Moscow Assures Allies: You Won't Have To Fight In Ukraine
Russia has hastened to assure its Central Asian allies that they will not be involved in any military moves in Ukraine, a sign that Moscow is aware of the growing worry about its new assertiveness.
The issue is the Collective Security Treaty Organization, the Russia-led post-Soviet security bloc that includes Armenia, Belarus, Kazakhstan, Kyrgyzstan, and Tajikistan. The group thus far has seen a lot more talk than action, and plenty of questions remain about what it will actually do. On Monday, Kyrgyzstani MP Tursunbai Bakir Uulu expressed concern that the CSTO might embroil Kyrgyzstan in the conflict in Ukraine:
"The agreement was ratified, but before the events in Ukraine. I don't want to be a hostage to these agreements. You know, that the [Russian] Federation Council took a decision that, if the need arose, they could intervene militarily in Ukraine. If tomorrow war breaks out between Russia and Ukraine, we would be obliged to fight on Russia's side. We need to withdraw from these agreements so we don't get drawn into a war in Ukraine."
The remarks didn't make much sense: Ukraine isn't a member of the CSTO, and its charter only calls for collective defense.
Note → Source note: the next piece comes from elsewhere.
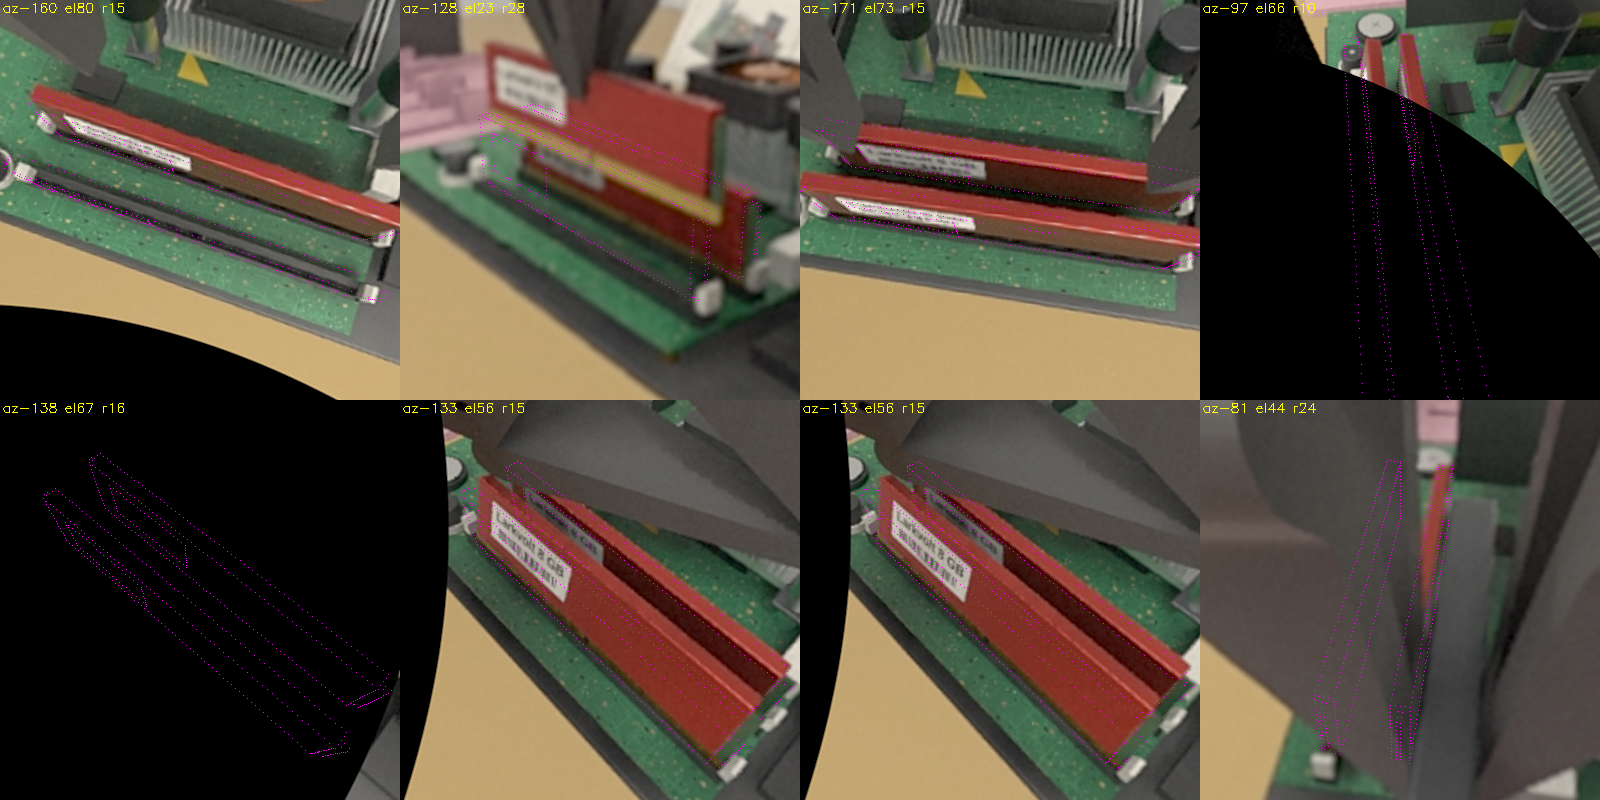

But the interesting thing is that the CSTO felt obliged to respond. "The CSTO Secretariat regards with great surprise the statement by ... Bakir Uulu about the supposed possibility of the use of the CSTO's rapid reaction forces in the resolution of the internal crisis in Ukraine," the group said in a statement. "Ukraine is not a member of the CSTO, and the use of the rapid reaction forces on its territory is not allowed according to the current agreement ... Any action of the rapid reaction force in the region of collective security of the CSTO and the composition of the group is subject to the Council of Collective Security of the CSTO on the basis of consensus and agreement of all member states of the organization, including Kyrgyzstan."
(Though one wonders, in the unlikely event that Ukraine tried to take back Crimea, would CSTO members be obliged to help Russia defend what it considers to be its territory?)
Anyway, the CSTO is not typically not very responsive to the public, and a statement like this pushing back against a comment by a single MP is out of character. But clearly Russia's partners in its Eurasian integration projects, like the CSTO and Customs Union, have been having misgivings. This CSTO statement suggests that Moscow may be a bit nervous that its military allies may be beginning to have cold feet.
Joshua Kucera, a senior correspondent, is Eurasianet's former Turkey/Caucasus editor and has written for the site since 2007.